Aristotle refers to the plot as the single-most vital component of the tragedy. The plot is a structure of incidents, or actions, of considerable magnitude. The incidents are meant to elicit sympathy no matter the character that performs them. Despite the use of rhetorical figures in the play to separate Oedipus from his actions, no man can be separated from his own destiny. The multitude of misfortunes that Oedipus experiences elicits a fear to hear the striking number of horrors he undergoes, but these misfortunes were notions that did not come to exist because of choices he made himself, but of actions that were inescapable upon the announcement of his destiny (On the Sublime, 23). His misfortunes are not his culpability, because his choices were not made out of free-will, or of an error in his character, but were fate.

The didactic importance of this play fails to be comprehended in totality.

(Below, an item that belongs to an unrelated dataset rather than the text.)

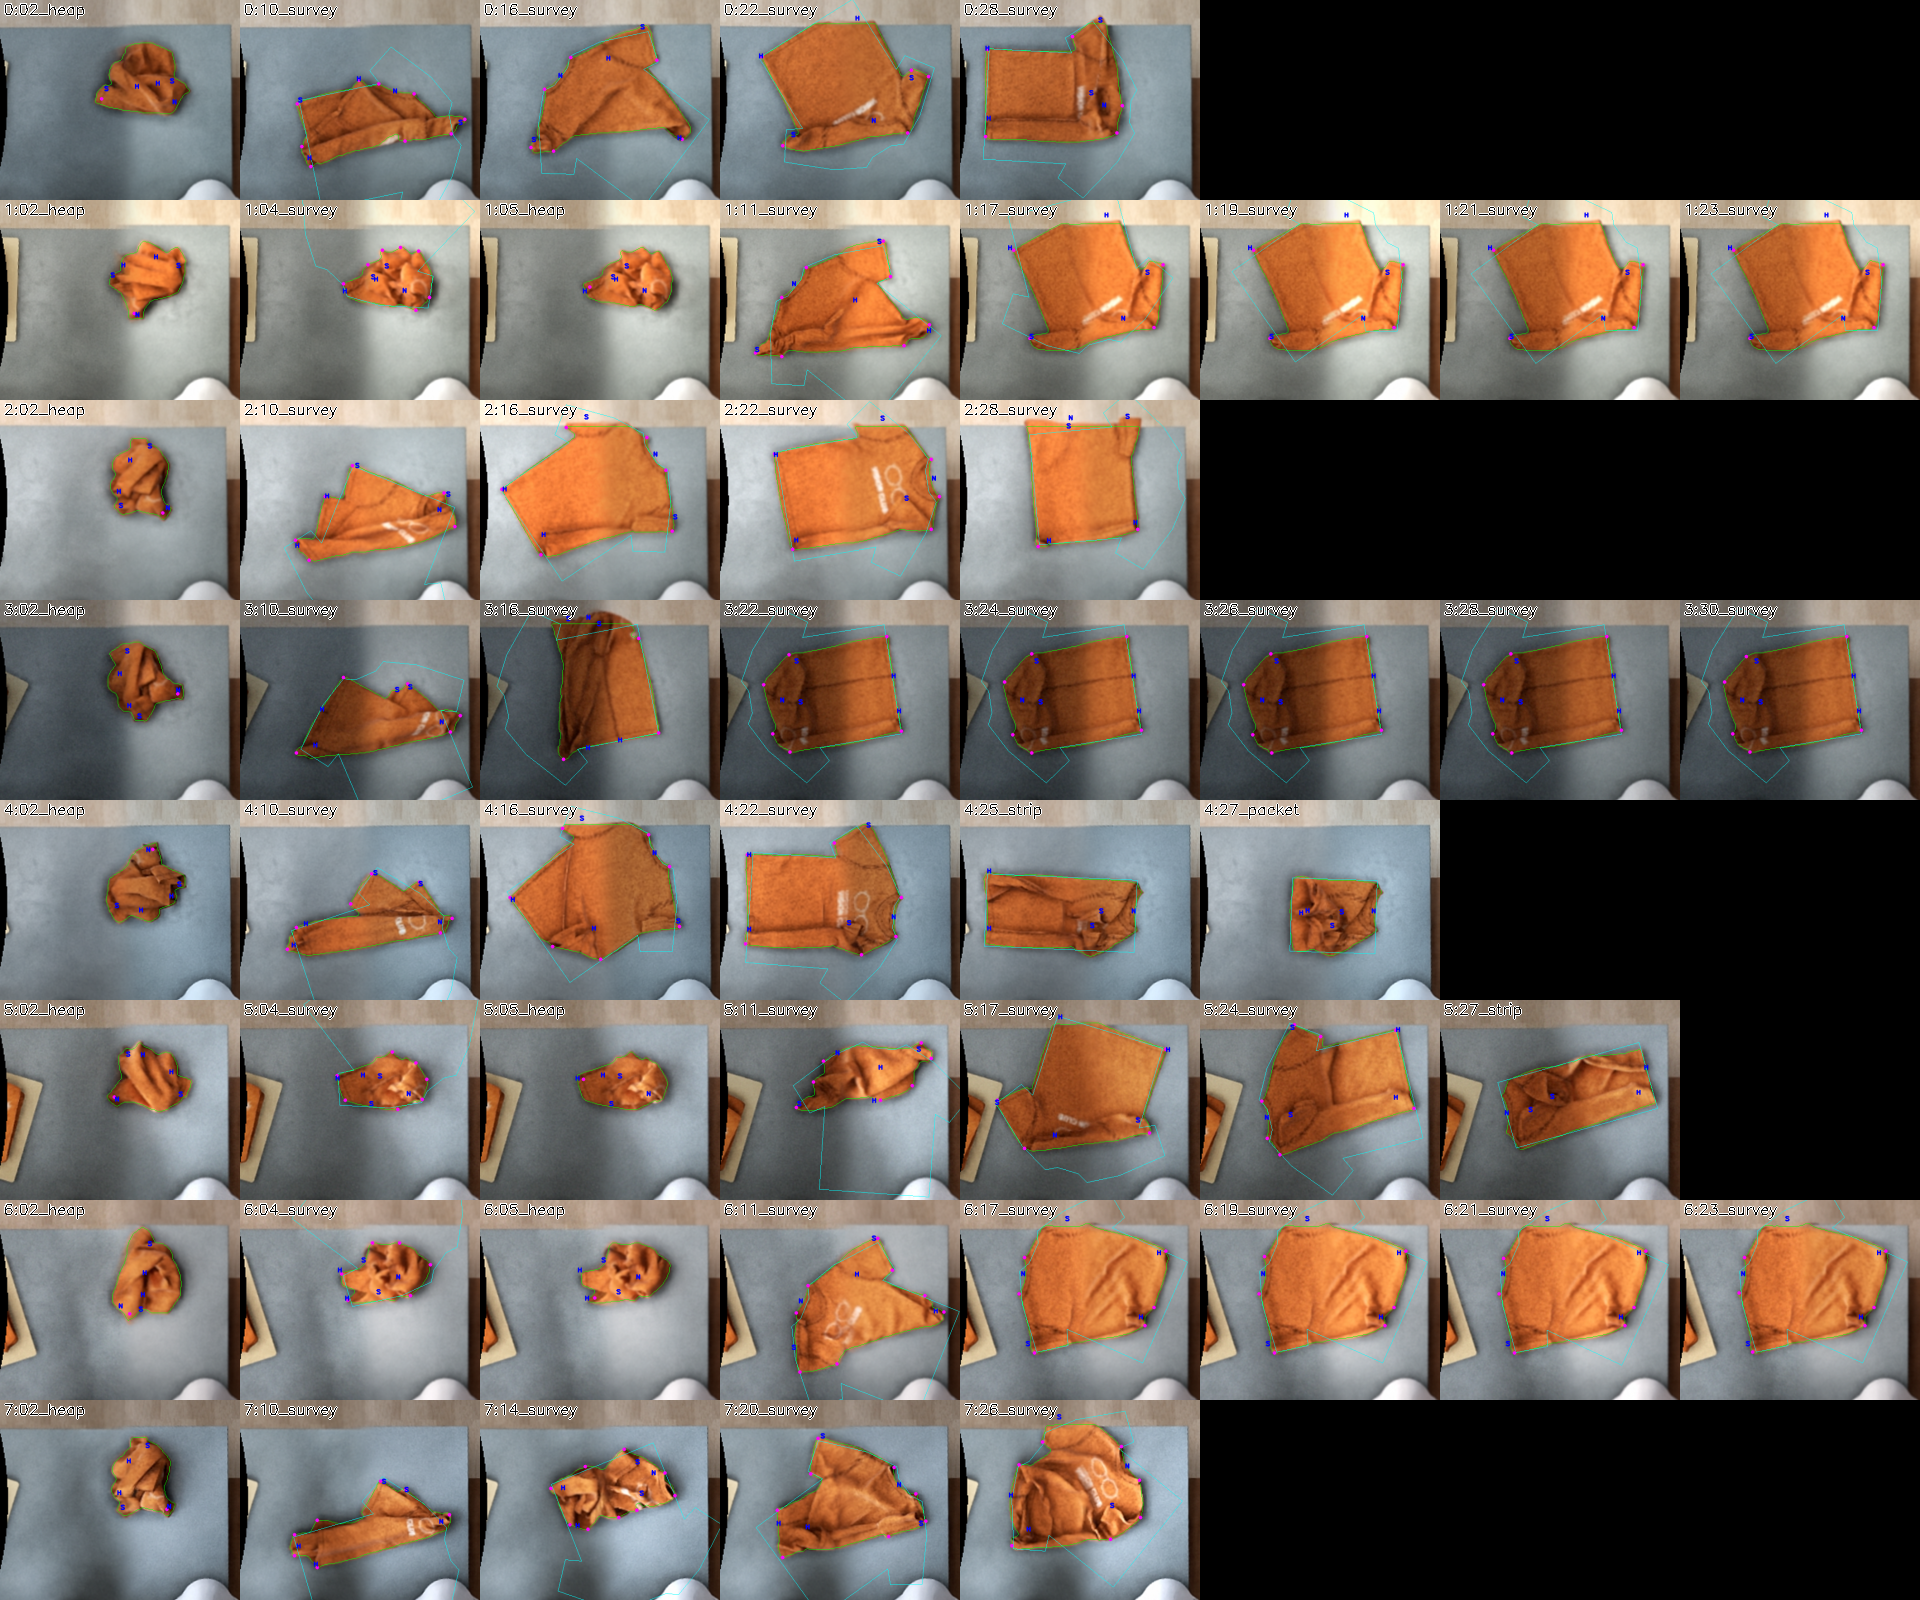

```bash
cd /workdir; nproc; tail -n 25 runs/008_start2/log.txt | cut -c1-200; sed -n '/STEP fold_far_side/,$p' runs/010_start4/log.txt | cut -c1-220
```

Tiresias, as a messenger of the gods and seer of the future, foresees the eventual blinding of Oedipus (“Oedipus”, 517). Despite Oedipus mocking Tiresias when told this, he blinds himself from seeing what he has destroyed (1405-1409). A parallel of their blindness ensues; one blind upon gaining the knowledge of the future, and the other blind upon gaining the knowledge of his past. Symbolic of attempting to remain in the dark, or in ignorance, for knowledge is too bright, Oedipus attempts to revert to his unawareness, but the eradication of ignorance had already occurred. Longinus recognizes the great power that exists in the messenger of God from the Torah, commenting: In this manner also the lawgiver of the Jews, no ordinary man, since he recognized and expressed divine power according to its worth, expressed that power clearly when he wrote at the beginning of his Laws: “And God said.” What? “Let there be light, and there was light…” (Sublime, 9). Longinus categorizes himself from the lawgiver, and from God in the statement made with quotation. Tiresias, like the lawgiver, is no ordinary man, who obtains messages from a supreme being. It is supposed that humanity has the ability to act upon their will to follow, or not follow, these laws, but if Oedipus’ fate is inescapable, then the existence of free-will, and subsequently, a meaning to action, is questioned. Oedipus is blinded by the light of the knowledge of his fate, that the gods, like the Jewish God, had created.

Oedipus’ desire for a success of achieving total knowledge functions as the limit that he desires to transgress. In achieving this transgression, Oedipus is unable to return to ignorance, for the concept as a whole is destroyed with knowledge. The tragedy depicts humanity’s unsuccessful attempts to escape evil and destiny, forcing the reader to question if the actions they choose are made of out their own free will, or if they are simply pre-ordained. This tragedy elicits most, if not all, of the features of great writing, in terms of both catharsis and the sublime, yet the plot fails to provide moral guidance, for morality cannot exist if freedom does not – the boundaries are escapable, but destiny is not.